The SEC also voted to adopt amendments3 to investment company advertising rules requiring that fee and expense presentations in advertisements and sales literature be current and consistent with relevant prospectus fee table presentations. These amendments affect open-end funds as well as registered closed-end funds (together with open-end funds, "registered funds") and business development companies ("BDCs").
The amendments will become effective 60 days after their publication in the Federal Register. The SEC is generally providing an 18-month transition period after the effective date of the amendments, except that registered funds and BDCs will be required to comply with the amendments addressing representations of fees and expenses that could be materially misleading as of the effective date of the amendments.
Concise Shareholder Reports
In adopting the amendments, the SEC noted that shareholder reports are often more than 100 pages in length, and retail investors are required to sift through extensive financial information, making it difficult to fully comprehend the materials and make informed investment decisions.4 Under the new framework, shareholders will receive streamlined semi-annual and annual reports that present limited information the SEC believes is useful for retail investors to assess and monitor their investments.
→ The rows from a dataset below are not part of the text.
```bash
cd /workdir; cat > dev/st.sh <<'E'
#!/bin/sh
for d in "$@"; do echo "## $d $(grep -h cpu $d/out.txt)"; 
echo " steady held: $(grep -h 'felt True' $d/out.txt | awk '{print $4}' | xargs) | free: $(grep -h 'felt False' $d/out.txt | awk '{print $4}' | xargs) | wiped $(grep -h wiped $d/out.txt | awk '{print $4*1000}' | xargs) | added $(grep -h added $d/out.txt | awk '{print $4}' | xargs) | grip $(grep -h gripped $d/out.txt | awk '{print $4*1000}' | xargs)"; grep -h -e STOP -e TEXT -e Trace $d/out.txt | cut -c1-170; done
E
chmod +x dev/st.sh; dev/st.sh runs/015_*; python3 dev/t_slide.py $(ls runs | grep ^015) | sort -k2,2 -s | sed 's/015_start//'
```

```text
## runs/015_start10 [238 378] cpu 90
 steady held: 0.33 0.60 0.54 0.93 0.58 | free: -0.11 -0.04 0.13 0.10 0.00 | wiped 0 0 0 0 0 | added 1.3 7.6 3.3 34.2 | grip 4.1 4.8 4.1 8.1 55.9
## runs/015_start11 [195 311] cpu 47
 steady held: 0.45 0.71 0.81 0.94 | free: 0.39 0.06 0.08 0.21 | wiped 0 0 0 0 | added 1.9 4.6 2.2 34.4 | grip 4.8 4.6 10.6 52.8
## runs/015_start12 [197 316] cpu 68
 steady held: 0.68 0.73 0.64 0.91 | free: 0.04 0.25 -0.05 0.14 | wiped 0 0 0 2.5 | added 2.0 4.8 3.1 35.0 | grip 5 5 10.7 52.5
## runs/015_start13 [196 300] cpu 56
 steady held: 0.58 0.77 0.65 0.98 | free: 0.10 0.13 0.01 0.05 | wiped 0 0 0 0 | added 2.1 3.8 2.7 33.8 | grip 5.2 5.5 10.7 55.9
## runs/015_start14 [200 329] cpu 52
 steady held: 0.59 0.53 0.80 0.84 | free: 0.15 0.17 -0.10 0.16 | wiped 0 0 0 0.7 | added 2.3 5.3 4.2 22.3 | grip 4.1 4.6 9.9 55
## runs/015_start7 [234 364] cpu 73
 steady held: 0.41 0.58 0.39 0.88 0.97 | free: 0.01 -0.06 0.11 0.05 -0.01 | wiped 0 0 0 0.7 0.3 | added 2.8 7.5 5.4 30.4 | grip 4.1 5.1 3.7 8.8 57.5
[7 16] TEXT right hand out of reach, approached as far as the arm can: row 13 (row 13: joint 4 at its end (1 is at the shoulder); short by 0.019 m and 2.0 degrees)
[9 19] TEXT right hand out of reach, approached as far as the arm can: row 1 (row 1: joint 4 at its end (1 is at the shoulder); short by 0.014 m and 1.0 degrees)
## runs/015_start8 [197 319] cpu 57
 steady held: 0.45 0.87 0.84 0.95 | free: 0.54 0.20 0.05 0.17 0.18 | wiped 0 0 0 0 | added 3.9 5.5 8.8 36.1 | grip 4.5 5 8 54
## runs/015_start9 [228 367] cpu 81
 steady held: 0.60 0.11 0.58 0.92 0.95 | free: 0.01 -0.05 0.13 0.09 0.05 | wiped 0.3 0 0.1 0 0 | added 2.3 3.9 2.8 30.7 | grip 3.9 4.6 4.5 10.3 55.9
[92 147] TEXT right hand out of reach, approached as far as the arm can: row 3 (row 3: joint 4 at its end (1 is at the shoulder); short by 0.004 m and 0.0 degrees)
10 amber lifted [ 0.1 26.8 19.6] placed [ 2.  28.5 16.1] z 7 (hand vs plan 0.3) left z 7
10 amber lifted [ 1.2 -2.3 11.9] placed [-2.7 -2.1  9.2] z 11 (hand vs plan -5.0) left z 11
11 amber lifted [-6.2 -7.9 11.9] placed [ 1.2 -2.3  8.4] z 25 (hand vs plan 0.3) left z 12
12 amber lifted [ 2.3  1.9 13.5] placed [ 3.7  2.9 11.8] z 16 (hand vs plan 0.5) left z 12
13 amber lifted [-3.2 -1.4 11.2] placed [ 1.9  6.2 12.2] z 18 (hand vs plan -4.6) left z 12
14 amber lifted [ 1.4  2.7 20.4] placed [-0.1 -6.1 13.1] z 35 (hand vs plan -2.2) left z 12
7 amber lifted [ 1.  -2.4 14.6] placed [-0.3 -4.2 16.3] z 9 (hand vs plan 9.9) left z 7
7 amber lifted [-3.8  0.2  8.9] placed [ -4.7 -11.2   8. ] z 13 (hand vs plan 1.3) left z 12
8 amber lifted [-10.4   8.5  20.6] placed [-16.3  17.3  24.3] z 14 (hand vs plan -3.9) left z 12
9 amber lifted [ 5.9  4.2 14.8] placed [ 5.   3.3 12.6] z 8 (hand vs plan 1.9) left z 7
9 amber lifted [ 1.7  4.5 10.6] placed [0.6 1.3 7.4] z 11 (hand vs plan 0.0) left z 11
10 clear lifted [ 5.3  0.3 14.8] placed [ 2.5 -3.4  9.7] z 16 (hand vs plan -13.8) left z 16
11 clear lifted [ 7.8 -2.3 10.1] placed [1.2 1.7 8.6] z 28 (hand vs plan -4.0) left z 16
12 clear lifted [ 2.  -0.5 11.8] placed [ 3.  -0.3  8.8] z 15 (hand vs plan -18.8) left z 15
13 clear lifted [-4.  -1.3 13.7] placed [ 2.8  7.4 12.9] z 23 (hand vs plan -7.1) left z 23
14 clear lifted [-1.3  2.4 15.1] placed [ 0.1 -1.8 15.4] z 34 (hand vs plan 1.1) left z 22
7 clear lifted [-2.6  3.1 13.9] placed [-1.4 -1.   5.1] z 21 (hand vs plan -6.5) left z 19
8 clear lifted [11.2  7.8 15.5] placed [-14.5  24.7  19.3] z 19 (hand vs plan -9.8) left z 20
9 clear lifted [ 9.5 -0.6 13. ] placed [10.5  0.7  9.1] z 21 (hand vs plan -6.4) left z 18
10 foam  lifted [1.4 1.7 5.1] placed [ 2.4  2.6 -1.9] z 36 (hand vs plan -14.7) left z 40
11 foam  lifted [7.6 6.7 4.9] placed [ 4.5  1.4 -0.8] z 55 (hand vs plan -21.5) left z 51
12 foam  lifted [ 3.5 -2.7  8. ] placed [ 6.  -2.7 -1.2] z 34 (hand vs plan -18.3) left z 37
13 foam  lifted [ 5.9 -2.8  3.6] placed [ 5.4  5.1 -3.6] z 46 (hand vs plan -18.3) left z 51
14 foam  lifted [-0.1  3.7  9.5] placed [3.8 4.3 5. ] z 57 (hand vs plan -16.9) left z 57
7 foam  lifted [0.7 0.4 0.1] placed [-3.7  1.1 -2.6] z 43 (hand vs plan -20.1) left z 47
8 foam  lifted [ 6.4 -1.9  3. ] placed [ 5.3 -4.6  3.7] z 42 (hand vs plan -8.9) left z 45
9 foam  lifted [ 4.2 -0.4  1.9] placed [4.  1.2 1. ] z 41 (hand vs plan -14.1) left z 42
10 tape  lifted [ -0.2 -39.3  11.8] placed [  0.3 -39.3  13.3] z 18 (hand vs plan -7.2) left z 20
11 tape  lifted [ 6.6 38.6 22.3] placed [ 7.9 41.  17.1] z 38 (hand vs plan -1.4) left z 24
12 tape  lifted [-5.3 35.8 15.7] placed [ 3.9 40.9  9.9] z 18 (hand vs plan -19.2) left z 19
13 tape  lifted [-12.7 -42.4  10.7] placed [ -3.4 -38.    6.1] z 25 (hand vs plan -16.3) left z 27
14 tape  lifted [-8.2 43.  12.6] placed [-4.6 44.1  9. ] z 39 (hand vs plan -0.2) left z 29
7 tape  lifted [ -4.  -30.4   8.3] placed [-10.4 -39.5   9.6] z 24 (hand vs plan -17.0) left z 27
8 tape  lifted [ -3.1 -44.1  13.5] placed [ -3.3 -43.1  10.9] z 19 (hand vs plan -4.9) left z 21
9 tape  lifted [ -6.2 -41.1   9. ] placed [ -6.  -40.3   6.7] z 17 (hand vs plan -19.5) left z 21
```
Funds will be required to refer in their reports to the availability of certain additional information on their websites and to deliver the information free of charge upon request.
The final rules generally allow a fund to include in its shareholder reports only the information that new Item 27A of Form N-1A specifically permits or requires – including concise discussions of fund expenses, performance and portfolio holdings.5 The amendments provide flexibility for funds to use graphics and text features in their presentation of materials in shareholder reports. Funds will be required to tag the information in their shareholder reports using Inline XBRL structured data language.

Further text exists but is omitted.